JESSICA MULLER CASTAGLIUOLO
Economia

Accordo 2030, conto alla rovescia: "Portiamo l’industria verso il futuro"

Decarbonizzare, corsa a ostacoli. Nel 2025 NetZero Milan fornirà risposte: "Le imprese chiedono sostegno"

Il presidente di Fiera Milano Carlo Bonomi con l’ad e dg Francesco Conci

Il presidente di Fiera Milano Carlo Bonomi con l’ad e dg Francesco Conci

Milano – Quattordici per cento. è questa, attualmente, la probabilità di rispettare l’Accordo di Parigi e di limitare il riscaldamento globale a 1,5 gradi centigradi. Entro il 2030, ricorda l’Agenzia Internazionale dell’Energia, oltre il 70 per cento delle nuove capacità di generazione di energia dovrà provenire da fonti rinnovabili per mantenere l’obiettivo di zero emissioni nette per il 2050. Ma come decarbonizzare le industrie e, in particolare, quelle fortemente energivore o hard to abate, come carta, acciaio e cemento? È una domanda alla quale Fiera Milano intende rispondere con un expo-summit. NetZero Milan si terrà nel 2025, dal 14 al 16 maggio, ad Allianz MiCo e sarà rivolta ad aziende, manager e stakeholder internazionali. Tecnologia, policy business e finanza i pilastri del progetto.

Un primo evento che conferma l’avvio del piano strategico 2024–2027 per Francesco Conci, amministratore delegato e direttore generale di Fiera Milano, che aggiunge: "Attraverso questo nuovo appuntamento, abbiamo l’obiettivo di affiancare il mondo industriale e i settori particolarmente difficili da decarbonizzare, aiutandoli a individuare le strategie, gli strumenti e le tecnologie che possano permettere loro di affrontare nella maniera più efficiente il percorso di decarbonizzazione nel doppio orizzonte strategico 2030 e 2050".

All’expo sulla decarbonizzazione industriale, dunque, le imprese discuteranno di un’economia a zero emissioni, intorno a tutte le tecnologie in grado di contribuire all’obiettivo di decarbonizzare: dal solare utility scale e industriale all’idroelettrico ed eolico, dalle batterie all’idrogeno verde, dalle tecnologie energetiche emergenti ai nuovi combustibili, fino alle soluzioni per la rimozione e la compensazione delle emissioni di Co2.

Oltre a proporre soluzioni di decarbonizzazione, NetZero Milan affronterà anche tematiche di policy e finanziamenti green. "Il contesto internazionale sta dando un impulso significativo al processo di cambiamento e alla transizione energetica delle aziende e, molto probabilmente, nei prossimi anni, diventerà strategico per l’Italia e l’Europa intera, lavorare per sviluppare un ruolo di leadership nel settore della generazione e distribuzione di energie alternative". conclude Conci. L’Europa ha infatti avviato un profondo cambiamento strutturale del proprio sistema economico con l’obiettivo di assumere la leadership tecnologica nella lotta ai cambiamenti climatici.

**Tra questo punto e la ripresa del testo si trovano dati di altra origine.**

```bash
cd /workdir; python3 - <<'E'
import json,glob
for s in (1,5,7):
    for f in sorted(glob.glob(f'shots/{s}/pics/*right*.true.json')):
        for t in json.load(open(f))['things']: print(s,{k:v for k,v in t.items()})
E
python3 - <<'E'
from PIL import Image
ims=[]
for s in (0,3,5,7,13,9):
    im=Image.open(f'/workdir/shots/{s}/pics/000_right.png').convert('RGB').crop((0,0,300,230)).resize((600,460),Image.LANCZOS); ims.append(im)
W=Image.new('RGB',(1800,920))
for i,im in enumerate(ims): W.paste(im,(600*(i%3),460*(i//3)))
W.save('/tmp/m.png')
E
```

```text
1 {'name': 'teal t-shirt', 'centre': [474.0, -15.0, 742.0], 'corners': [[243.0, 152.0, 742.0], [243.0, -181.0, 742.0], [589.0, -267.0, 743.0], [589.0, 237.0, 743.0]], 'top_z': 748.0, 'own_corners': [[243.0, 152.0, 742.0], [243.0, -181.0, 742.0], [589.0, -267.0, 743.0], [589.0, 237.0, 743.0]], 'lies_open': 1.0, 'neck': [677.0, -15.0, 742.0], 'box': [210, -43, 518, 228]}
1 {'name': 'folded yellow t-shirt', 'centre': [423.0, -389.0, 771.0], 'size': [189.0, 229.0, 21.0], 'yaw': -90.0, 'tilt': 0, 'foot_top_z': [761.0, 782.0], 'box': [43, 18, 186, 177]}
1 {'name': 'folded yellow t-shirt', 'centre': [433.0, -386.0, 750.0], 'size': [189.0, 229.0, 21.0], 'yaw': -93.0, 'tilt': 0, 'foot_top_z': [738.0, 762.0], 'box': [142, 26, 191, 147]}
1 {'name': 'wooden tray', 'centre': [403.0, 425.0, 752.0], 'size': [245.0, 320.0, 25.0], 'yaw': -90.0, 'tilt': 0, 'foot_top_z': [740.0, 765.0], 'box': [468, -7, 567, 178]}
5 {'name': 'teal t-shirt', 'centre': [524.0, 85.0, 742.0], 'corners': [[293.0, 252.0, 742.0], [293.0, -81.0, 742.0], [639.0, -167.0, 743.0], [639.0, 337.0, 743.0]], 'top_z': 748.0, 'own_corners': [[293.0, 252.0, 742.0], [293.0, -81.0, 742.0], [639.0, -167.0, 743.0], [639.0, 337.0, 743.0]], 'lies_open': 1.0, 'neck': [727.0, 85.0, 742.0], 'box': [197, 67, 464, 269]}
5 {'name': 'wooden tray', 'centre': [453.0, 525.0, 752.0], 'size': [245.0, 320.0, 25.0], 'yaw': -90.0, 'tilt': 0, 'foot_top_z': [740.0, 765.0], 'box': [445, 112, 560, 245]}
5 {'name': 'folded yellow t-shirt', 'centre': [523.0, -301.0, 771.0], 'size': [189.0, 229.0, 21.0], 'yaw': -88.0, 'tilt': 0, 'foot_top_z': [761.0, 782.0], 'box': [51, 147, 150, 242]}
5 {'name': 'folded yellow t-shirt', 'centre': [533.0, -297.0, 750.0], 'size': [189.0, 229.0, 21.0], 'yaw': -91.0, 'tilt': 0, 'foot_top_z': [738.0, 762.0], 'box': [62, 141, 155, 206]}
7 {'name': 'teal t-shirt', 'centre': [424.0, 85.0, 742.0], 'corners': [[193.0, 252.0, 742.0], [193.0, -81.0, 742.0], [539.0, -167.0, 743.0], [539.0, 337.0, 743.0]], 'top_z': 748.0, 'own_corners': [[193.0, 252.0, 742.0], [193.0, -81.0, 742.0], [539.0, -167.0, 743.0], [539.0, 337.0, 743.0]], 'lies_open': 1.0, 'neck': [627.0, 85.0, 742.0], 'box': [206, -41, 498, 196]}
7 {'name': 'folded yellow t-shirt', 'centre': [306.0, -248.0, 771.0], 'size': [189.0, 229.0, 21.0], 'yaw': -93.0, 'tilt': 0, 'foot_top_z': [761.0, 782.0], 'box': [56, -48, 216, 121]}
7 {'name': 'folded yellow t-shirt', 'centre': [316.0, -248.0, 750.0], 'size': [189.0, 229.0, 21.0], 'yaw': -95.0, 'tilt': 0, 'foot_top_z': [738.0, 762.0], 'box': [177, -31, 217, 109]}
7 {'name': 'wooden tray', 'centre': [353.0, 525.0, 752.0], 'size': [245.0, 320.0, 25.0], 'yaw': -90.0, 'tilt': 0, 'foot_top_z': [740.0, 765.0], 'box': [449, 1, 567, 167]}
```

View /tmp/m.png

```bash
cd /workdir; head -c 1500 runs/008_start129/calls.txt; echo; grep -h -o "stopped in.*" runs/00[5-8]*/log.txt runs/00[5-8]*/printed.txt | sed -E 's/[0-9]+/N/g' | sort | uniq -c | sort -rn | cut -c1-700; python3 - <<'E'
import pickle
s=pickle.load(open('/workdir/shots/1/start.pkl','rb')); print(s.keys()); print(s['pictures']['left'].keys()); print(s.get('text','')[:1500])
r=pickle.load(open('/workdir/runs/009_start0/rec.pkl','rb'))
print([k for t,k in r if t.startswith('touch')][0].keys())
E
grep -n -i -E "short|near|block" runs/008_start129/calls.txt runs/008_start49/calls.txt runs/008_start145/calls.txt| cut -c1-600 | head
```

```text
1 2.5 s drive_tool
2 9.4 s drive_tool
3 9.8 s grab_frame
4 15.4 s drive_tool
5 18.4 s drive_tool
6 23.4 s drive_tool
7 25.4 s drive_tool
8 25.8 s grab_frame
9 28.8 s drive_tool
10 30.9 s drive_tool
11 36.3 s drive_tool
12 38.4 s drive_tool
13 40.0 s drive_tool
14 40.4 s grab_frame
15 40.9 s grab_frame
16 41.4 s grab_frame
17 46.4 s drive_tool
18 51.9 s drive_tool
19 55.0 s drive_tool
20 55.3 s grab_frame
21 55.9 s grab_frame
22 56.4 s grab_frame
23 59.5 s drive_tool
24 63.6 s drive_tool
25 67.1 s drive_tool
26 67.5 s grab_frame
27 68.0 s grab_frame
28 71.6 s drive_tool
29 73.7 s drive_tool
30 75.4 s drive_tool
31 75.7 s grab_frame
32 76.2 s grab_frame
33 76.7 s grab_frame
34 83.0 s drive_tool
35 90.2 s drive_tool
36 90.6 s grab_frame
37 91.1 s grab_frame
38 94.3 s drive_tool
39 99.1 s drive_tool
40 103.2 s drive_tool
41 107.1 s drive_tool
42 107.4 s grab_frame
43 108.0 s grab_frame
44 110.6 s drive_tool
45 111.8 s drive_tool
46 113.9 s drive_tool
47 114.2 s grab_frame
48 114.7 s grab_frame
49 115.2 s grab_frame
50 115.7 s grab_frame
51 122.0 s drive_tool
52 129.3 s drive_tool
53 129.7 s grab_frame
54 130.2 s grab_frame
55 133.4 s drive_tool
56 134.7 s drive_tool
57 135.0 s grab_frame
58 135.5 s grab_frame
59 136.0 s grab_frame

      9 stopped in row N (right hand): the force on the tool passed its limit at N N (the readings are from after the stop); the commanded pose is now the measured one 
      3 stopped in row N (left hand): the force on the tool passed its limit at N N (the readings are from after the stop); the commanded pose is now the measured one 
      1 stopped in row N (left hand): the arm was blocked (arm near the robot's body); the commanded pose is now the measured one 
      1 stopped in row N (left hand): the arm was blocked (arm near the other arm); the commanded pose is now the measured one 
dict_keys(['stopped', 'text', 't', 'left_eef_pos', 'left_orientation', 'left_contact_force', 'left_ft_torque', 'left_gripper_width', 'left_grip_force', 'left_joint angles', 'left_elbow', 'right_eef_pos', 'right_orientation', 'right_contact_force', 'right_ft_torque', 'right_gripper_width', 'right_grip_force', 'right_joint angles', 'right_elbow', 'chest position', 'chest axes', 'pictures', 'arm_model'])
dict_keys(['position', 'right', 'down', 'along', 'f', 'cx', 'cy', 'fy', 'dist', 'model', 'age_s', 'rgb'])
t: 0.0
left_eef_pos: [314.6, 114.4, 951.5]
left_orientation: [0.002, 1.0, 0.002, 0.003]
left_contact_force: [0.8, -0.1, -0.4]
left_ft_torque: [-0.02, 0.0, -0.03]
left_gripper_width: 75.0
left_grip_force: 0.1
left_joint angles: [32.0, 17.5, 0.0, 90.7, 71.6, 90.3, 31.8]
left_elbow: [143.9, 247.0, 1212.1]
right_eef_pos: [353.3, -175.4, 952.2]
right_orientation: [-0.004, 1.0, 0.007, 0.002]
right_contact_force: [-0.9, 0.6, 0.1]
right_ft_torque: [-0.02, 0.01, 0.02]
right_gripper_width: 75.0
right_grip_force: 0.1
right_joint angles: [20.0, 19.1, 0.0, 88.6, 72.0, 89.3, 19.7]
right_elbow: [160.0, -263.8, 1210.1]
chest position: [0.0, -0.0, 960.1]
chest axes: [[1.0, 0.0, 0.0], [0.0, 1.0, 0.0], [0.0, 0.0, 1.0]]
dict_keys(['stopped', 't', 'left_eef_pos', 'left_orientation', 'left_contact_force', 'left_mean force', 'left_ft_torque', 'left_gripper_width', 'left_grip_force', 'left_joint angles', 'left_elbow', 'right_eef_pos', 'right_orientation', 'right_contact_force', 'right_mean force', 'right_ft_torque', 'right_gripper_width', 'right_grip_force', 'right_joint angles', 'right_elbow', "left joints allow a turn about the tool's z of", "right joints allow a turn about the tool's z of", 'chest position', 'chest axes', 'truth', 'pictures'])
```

Una sfida che chiama a sé la necessità di investimenti massicci. A livello comunitario saranno necessari, si stima, oltre 4.500 miliardi di euro per raggiungere gli obiettivi del pacchetto Fit 55 al 2030. Per l’Italia questo significa una mobilitazione di risorse di oltre 90 miliardi di euro per quella data, come stimato nel Piano Nazionale Integrato Energia e Clima. Insomma, una sfida e anche un’opportunità alle quali le aziende non possono sottrarsi. Per questo all’Italia, spiega il presidente di Fiera Milano Carlo Bonomi, servono soluzioni per non essere in ritardo: "L’Europa che verrà dovrà attuare un profondo cambiamento strutturale del proprio sistema economico e, per farlo, serve lavorare con le imprese e la società civile, evitando di mettere gli uni contro gli altri. Le imprese non mettono in discussione temi chiave come la sostenibilità o la transizione energetica, ma richiedono soluzioni concrete per un graduale e reale processo di decarbonizzazione".